Pasa que él siempre encuentra algo de qué quejarse. Es más, aguarda la hora, la hora de SU novela, la hora en que llegamos al lugar. Aguarda el momento. Aguarda el ruido que supera su medidor. Y hace sonar el timbre.
Me abrí paso entre los pibes con la vena gorda ya. Lo miré una vez y me repugnó. Me repugnó su perseverancia absurda. Lo miré y él pidió hablar con un responsable. Y le dije yo soy responsable. Y me dijo: el dueño. Y le dije mientras yo estoy yo soy dueña.
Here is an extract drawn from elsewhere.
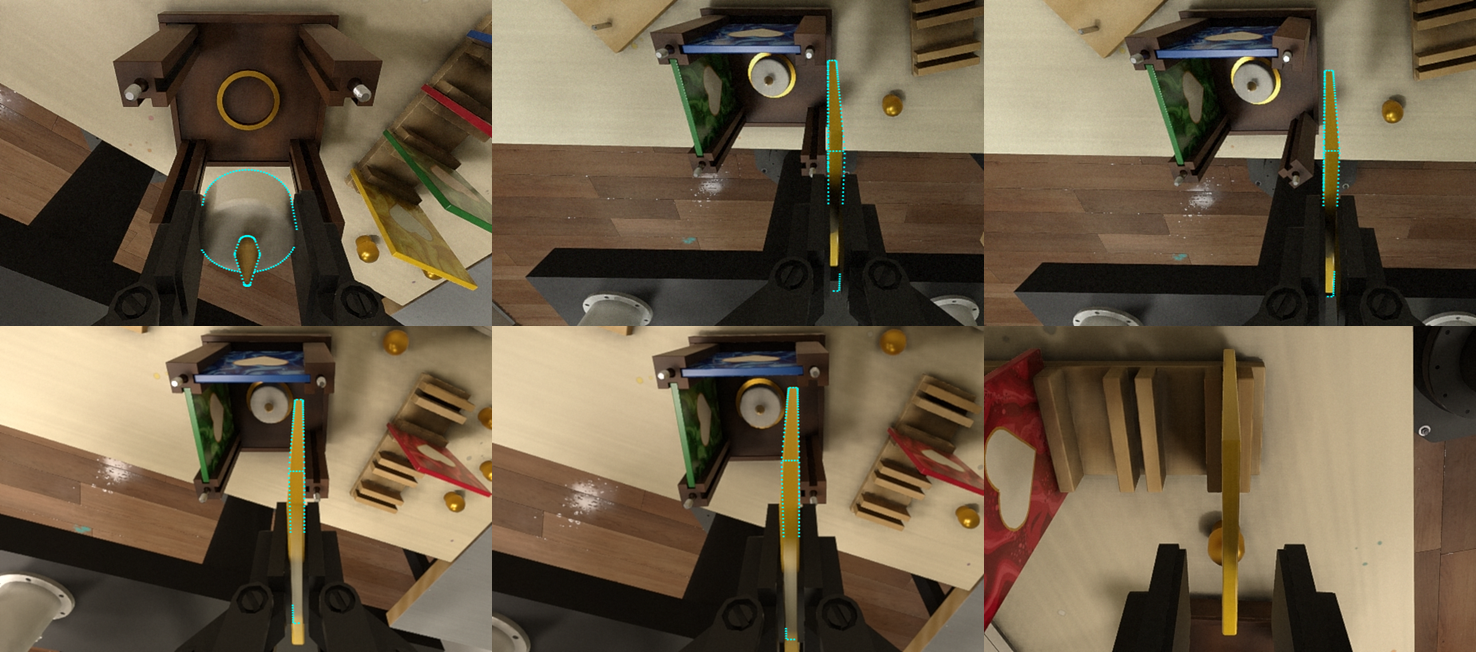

Y me dijo que mi nieto tiene sindrome de down. Y le dije estos pibes no tienen qué comer. Y me dijo que tuviera respeto por su edad. Y le dije usted tenga respeto por la nuestra.
Y le dije que fuera a leer la ley. (No se me ocurrió mejor cosa, pero pensé que él era de esos que creen en la LEY). Le dije que la ley decía que podía dirigirse pibes y que tenía el deber de considerarlos. Y no le importó un carajo. Pero creo que le dí miedo (pero yo tenía miedo). Creo que le dio miedo que una mujer le hablara así, en ese tonito, una mujer joven además, con peinado raro y aro. Creo que entre todos le dimos miedo.
Antes de irse, me levantó el dedito. Sacudió el dedito en el aire como si fuera un arma. Arrastró su culo flojo por el pasillo y me advirtió que estaba advertida. Y le dije que no le tenía miedo. Y arrastró su culo flojo hasta su casa. Y yo ya no tenía miedo.